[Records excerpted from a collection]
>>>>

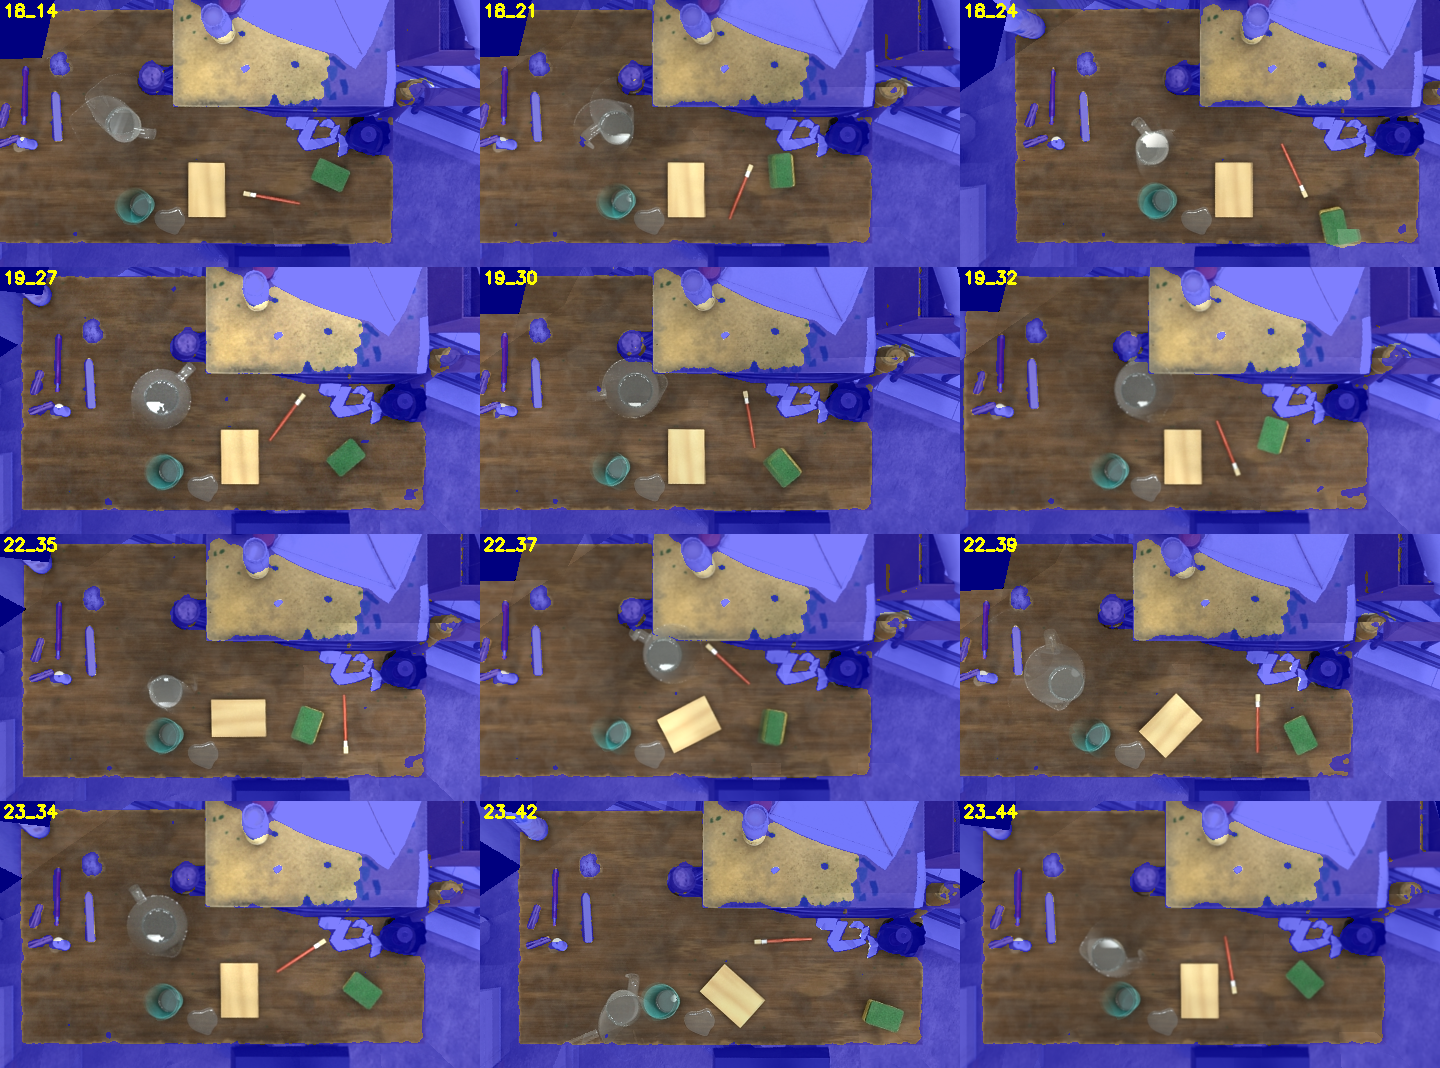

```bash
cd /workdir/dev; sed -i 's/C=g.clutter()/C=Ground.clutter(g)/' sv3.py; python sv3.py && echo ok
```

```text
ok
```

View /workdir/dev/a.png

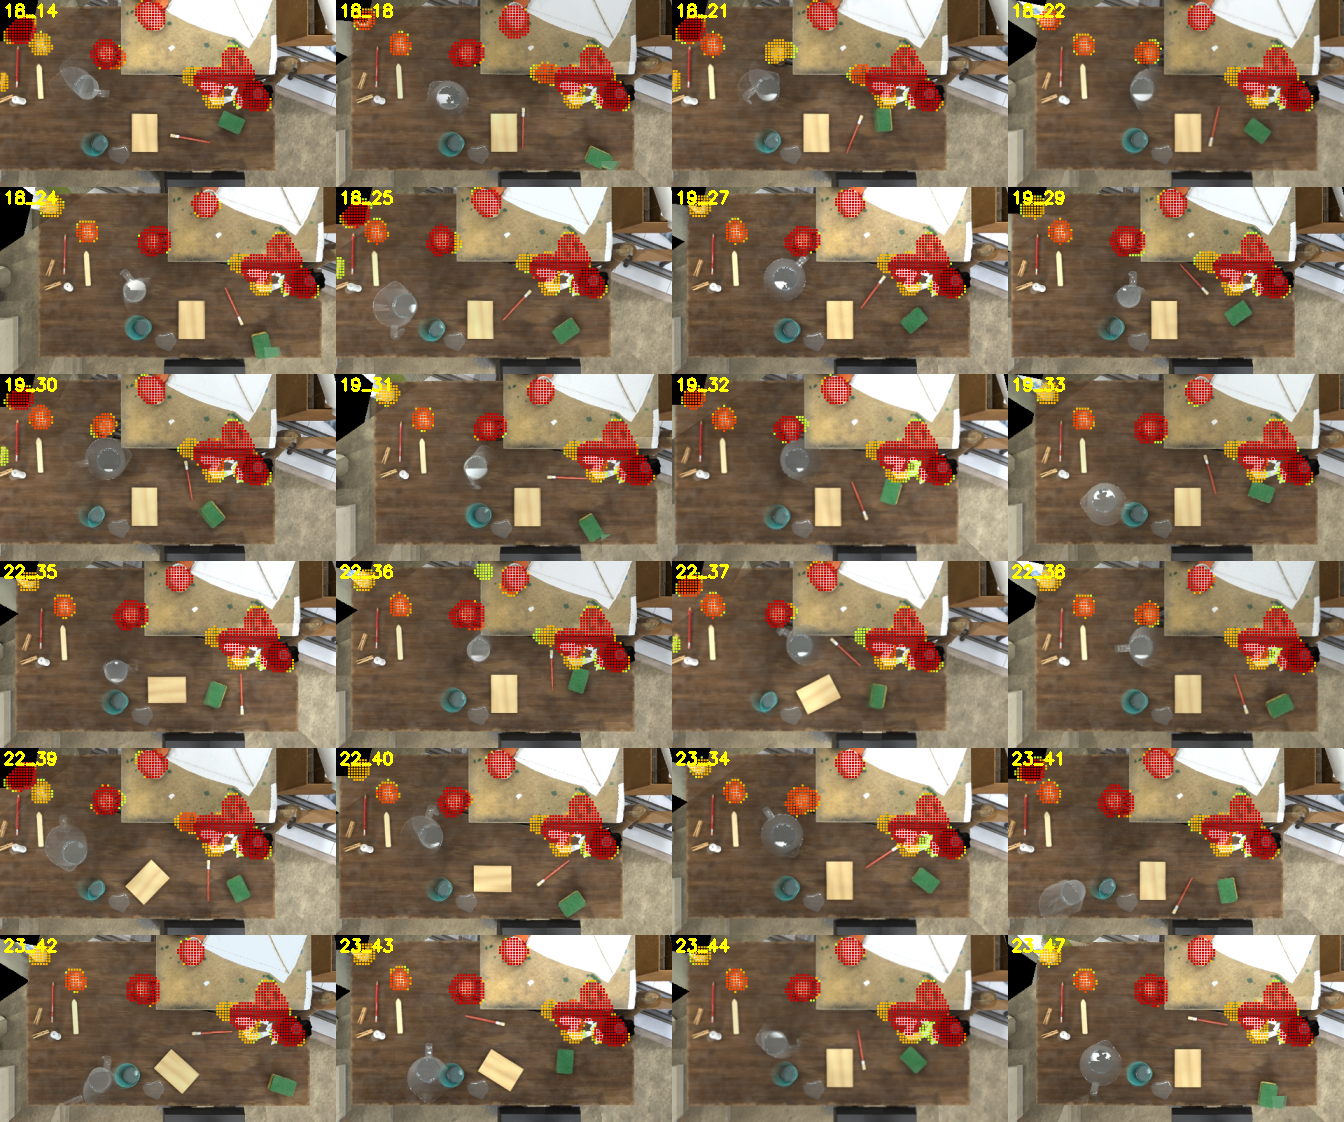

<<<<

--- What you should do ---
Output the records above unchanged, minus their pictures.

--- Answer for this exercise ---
```bash
cd /workdir/dev; sed -i 's/C=g.clutter()/C=Ground.clutter(g)/' sv3.py; python sv3.py && echo ok
```

```text
ok
```

View /workdir/dev/a.png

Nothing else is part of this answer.